But there will be no more of that crap this year!  For I, the Bookshelf Battler, a book scholar, renowned all over the world and some parts of Mars, depending on their satellite receptions, truly understand the power of a New Year!  New Year’s Day is a momentous time, a time when the disappointments of the previous year are still fresh, and yet there is still hope for the new year, the hope that I can look at the calendar, and there will be 365 fresh days that I can start putting to good use, with the hope that by the 2015 Christmas party my colon will be a hummus lined picture of good health, that entire flocks of geese will be donated to orphans, and maybe even to African kids if they’ll accept them and allow me to keep my coffee money, that I will wow everyone at the next Christmas party by playing the ukulele while making all the Christmas ornaments dance with my mental telepathy skills.  I will not attend the Christmas party alone, but rather, with the supermodel I will convince to go with me using my newfound powers of ESP.  When people at the 2015 Christmas party ask me, “Can you believe what Don Draper did?”  I will say, “Hey, no spoilers pal!”  If I can’t find the bathroom, I’ll go up to the closest Italian person and ask, “D’ove il bagno?”  What?  Did I just run, “Where is the bathroom through Google Translate?”  No, you dirty son of a…no, wait, hey, come here, what’s the matter?  Tell me all your problems.  I’m sure they are all legitimate and not made up at all.

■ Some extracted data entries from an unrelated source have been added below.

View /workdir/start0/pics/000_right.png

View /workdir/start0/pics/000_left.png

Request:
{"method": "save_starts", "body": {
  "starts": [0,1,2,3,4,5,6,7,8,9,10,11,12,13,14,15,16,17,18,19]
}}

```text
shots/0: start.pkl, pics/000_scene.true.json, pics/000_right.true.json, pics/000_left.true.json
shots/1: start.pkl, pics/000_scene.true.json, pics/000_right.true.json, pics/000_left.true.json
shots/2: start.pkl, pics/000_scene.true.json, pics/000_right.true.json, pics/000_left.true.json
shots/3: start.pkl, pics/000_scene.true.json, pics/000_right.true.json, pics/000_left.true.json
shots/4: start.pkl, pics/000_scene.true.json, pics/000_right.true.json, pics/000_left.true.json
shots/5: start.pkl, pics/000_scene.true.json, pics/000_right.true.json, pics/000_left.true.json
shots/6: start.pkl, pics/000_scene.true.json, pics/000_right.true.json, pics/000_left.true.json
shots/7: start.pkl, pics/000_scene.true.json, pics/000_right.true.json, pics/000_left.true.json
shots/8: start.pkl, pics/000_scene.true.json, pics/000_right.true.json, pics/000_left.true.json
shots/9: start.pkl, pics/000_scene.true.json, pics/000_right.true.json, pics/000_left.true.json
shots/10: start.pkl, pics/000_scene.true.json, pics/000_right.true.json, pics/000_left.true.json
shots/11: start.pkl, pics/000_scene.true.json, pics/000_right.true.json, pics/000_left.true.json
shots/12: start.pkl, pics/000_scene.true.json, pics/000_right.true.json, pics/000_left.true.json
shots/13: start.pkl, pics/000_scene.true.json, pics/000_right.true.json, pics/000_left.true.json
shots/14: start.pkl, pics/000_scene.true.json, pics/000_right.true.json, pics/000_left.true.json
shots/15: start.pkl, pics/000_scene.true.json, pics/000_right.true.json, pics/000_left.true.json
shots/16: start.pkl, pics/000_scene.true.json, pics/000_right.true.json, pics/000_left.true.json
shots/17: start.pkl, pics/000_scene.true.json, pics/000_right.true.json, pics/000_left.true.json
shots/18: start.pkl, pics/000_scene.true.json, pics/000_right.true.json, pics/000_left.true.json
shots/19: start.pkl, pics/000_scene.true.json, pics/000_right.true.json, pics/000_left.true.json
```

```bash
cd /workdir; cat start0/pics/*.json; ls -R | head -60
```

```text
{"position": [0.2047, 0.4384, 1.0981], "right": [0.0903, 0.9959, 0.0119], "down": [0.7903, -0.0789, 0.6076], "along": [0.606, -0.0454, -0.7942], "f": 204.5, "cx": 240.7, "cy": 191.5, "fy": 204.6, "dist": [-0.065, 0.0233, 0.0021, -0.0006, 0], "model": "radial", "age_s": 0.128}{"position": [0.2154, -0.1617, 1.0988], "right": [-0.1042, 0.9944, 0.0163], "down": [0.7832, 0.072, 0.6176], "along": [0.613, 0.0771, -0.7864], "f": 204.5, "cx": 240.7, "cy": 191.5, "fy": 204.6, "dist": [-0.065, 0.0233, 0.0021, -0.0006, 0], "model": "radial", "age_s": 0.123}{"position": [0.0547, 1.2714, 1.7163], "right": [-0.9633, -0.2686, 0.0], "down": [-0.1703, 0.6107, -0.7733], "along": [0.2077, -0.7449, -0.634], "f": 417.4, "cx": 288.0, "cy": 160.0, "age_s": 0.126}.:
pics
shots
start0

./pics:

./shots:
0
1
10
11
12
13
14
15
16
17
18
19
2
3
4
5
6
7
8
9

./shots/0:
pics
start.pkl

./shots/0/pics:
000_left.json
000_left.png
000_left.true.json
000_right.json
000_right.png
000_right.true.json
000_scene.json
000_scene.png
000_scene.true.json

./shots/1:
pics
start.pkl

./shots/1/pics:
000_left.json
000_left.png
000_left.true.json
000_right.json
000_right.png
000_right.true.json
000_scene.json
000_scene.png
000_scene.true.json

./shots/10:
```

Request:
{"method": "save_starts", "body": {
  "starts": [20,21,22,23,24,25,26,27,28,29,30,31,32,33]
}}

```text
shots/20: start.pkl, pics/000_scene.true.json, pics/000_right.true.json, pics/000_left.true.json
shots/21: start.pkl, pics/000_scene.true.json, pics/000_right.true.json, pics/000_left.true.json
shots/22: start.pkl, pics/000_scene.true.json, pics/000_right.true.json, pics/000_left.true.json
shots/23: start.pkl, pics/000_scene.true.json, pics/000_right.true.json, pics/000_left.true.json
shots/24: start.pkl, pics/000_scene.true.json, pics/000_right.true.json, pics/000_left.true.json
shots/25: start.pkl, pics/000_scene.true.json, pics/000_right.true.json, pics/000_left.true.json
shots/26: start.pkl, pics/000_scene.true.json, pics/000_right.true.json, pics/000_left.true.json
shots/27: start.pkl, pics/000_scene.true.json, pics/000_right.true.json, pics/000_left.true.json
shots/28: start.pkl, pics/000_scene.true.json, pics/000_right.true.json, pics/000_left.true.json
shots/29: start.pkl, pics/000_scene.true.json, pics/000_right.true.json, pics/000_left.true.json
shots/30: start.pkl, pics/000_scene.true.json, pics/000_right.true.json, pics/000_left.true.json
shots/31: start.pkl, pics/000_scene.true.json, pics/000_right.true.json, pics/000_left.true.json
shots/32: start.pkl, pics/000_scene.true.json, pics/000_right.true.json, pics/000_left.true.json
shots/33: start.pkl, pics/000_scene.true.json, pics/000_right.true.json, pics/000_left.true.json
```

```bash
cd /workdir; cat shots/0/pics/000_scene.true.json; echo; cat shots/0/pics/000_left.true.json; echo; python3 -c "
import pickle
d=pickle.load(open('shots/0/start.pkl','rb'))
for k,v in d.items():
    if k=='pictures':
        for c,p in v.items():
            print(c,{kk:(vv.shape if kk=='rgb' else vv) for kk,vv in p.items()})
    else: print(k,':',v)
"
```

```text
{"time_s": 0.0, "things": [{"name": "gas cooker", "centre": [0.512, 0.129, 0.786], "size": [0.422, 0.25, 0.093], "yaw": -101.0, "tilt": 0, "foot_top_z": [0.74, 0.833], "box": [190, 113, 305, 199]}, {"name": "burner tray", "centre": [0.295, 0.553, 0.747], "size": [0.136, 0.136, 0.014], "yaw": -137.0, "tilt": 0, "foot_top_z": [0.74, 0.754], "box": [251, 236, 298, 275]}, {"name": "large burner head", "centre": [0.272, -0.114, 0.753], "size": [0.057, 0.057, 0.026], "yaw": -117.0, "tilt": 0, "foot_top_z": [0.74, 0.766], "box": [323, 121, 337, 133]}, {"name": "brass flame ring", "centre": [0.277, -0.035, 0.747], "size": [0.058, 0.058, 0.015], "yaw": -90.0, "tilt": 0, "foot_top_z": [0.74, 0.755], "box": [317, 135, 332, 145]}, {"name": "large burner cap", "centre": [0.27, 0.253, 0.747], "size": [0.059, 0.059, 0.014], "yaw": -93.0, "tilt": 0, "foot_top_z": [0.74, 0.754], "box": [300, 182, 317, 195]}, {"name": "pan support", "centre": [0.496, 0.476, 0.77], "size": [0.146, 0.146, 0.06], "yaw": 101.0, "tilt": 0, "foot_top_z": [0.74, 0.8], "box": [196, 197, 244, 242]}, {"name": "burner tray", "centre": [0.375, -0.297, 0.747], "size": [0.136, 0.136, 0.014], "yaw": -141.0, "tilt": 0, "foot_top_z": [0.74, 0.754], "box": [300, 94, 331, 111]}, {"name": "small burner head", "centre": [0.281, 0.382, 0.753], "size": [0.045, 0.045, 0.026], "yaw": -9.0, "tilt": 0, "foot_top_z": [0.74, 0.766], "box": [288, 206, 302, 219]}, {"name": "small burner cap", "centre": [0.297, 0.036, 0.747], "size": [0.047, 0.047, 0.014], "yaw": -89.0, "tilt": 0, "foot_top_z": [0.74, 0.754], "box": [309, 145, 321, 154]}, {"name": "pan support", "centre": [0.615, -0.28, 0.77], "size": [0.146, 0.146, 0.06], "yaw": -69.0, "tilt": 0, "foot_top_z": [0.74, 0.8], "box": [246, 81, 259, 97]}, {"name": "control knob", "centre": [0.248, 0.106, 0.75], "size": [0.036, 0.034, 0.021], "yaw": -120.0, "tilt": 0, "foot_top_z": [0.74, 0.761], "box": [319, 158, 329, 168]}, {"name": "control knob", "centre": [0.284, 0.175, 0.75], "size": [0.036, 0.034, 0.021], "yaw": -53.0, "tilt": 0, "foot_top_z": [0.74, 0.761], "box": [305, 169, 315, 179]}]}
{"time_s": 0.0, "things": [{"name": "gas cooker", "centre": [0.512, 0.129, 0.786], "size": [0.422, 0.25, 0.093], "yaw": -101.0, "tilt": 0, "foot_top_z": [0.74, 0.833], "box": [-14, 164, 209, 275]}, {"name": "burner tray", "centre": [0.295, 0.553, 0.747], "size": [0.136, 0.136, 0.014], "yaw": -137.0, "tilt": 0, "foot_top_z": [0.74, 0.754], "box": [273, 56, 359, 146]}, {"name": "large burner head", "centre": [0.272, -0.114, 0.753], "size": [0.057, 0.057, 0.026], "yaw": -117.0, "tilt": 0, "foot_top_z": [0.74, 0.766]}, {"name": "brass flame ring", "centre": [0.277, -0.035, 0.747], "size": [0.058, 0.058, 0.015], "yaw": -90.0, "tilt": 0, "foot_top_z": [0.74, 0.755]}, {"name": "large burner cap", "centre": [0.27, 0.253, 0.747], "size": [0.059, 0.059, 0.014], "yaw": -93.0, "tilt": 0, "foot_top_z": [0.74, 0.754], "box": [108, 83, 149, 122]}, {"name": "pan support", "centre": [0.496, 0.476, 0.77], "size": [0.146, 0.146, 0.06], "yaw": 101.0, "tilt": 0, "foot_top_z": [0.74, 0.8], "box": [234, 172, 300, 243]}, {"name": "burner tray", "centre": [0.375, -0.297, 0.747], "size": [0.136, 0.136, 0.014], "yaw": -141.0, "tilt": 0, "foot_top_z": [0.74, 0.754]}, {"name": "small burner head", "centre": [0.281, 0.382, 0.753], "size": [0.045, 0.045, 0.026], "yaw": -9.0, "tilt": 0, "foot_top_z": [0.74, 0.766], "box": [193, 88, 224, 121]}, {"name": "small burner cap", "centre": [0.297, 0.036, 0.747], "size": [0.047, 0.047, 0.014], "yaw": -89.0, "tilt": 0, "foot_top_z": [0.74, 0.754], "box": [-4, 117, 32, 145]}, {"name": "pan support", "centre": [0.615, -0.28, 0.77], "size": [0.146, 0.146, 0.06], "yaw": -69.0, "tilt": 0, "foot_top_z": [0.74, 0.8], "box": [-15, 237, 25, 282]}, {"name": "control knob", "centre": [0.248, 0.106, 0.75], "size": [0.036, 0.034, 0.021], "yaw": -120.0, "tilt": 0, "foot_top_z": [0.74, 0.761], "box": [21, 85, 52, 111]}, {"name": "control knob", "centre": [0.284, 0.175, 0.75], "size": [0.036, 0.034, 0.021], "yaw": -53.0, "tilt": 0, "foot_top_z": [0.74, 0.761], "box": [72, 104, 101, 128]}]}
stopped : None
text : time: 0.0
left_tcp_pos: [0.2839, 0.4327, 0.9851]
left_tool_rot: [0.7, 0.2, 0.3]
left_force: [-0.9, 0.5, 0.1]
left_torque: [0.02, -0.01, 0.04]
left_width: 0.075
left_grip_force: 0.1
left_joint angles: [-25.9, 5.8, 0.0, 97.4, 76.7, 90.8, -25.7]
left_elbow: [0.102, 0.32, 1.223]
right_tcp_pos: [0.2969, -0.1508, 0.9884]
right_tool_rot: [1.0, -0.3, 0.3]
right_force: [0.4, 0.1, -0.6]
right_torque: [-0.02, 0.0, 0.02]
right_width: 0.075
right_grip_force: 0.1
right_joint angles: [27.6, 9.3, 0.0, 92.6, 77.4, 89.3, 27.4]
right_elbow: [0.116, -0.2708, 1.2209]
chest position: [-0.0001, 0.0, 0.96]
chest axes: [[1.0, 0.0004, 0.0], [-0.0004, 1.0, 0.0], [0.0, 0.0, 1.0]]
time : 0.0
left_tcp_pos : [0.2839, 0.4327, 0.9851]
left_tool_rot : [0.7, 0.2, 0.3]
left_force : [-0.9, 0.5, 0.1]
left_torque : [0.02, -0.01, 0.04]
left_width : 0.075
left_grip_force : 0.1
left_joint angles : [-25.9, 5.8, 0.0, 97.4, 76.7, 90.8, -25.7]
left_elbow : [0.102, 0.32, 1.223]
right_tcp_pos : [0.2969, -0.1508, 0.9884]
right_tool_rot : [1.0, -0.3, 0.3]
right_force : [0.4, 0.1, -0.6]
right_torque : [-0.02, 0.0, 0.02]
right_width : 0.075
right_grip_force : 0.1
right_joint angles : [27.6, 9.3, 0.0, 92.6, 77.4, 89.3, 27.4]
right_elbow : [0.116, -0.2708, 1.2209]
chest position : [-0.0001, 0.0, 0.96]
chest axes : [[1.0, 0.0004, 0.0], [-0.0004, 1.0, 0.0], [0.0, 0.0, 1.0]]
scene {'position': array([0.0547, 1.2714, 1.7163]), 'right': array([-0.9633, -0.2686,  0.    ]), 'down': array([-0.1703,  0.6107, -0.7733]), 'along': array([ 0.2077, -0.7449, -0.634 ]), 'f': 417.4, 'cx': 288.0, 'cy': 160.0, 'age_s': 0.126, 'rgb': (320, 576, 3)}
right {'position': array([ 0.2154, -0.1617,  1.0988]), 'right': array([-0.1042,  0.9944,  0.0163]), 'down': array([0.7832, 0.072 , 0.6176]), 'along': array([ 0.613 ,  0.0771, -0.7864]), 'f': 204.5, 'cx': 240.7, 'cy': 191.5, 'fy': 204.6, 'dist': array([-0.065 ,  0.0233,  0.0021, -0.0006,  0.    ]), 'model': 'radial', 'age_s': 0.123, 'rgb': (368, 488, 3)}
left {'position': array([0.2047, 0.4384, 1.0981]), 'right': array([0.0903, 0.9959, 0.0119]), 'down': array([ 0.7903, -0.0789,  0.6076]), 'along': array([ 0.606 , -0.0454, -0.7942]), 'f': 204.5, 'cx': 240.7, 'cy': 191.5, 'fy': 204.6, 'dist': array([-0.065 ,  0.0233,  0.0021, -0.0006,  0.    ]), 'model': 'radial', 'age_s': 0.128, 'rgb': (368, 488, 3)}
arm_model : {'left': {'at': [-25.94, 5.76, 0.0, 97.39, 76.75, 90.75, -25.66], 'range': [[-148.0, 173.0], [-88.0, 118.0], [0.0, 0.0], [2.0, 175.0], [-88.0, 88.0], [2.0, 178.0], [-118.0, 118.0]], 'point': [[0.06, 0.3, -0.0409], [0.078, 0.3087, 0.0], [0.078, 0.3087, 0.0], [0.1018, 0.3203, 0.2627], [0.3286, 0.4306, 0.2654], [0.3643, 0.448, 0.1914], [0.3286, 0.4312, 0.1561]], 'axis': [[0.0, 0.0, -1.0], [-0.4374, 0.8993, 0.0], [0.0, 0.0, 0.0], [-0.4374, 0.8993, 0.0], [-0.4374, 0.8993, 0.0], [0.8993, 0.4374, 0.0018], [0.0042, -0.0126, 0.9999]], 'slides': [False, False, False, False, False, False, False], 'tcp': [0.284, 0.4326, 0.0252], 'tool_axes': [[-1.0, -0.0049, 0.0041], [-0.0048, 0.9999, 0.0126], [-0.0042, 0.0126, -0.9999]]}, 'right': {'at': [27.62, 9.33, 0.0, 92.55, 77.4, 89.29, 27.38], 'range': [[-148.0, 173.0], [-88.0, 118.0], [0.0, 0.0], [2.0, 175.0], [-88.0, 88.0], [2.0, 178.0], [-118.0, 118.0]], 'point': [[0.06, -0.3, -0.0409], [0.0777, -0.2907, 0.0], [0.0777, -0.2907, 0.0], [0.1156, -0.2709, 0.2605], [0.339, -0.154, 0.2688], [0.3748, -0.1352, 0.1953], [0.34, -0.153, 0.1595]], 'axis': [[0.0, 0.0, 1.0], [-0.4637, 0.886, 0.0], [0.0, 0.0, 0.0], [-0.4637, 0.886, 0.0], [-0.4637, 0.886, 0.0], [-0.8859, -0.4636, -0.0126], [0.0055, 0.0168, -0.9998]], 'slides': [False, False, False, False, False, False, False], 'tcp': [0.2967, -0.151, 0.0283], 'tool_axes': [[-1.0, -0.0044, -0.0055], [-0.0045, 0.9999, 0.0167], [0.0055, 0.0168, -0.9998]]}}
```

Yes, at that Christmas party at the end of this year, I will wow the attendees with pictures of my skydiving, paralleling, snorkeling trip – where I did all three at the same time by jumping out of a plane, falling to just above the Earth, where I then lassoed a boat, allowed it to pull me for a while, then cut anchor, and swam three miles with the fish off the coast of Capastrano.

AND AS GOD AS MY WITNESS, I WILL DO IT ALL IN MY NEW BEAR SKIN COAT.

Yes, I know this will all happen, because 2014 is not only gone, but it was a tremendous disappointment.  I will not make the same mistakes.  I will not fall back into the same bad habits.  This will be the year that I spend each and every day doing the right thing and making the exactly correct decisions because gosh darn it, I now have FINALLY learned the lesson that the next year will be over in the blink of an eye, so I’d best make the most of it, so that I am not depressed at the 2015 Christmas party.

What?  It’s Jan. 2 already?  Fuck it.  Somebody get me a Big Mac.  Well played, Bear.  Well played.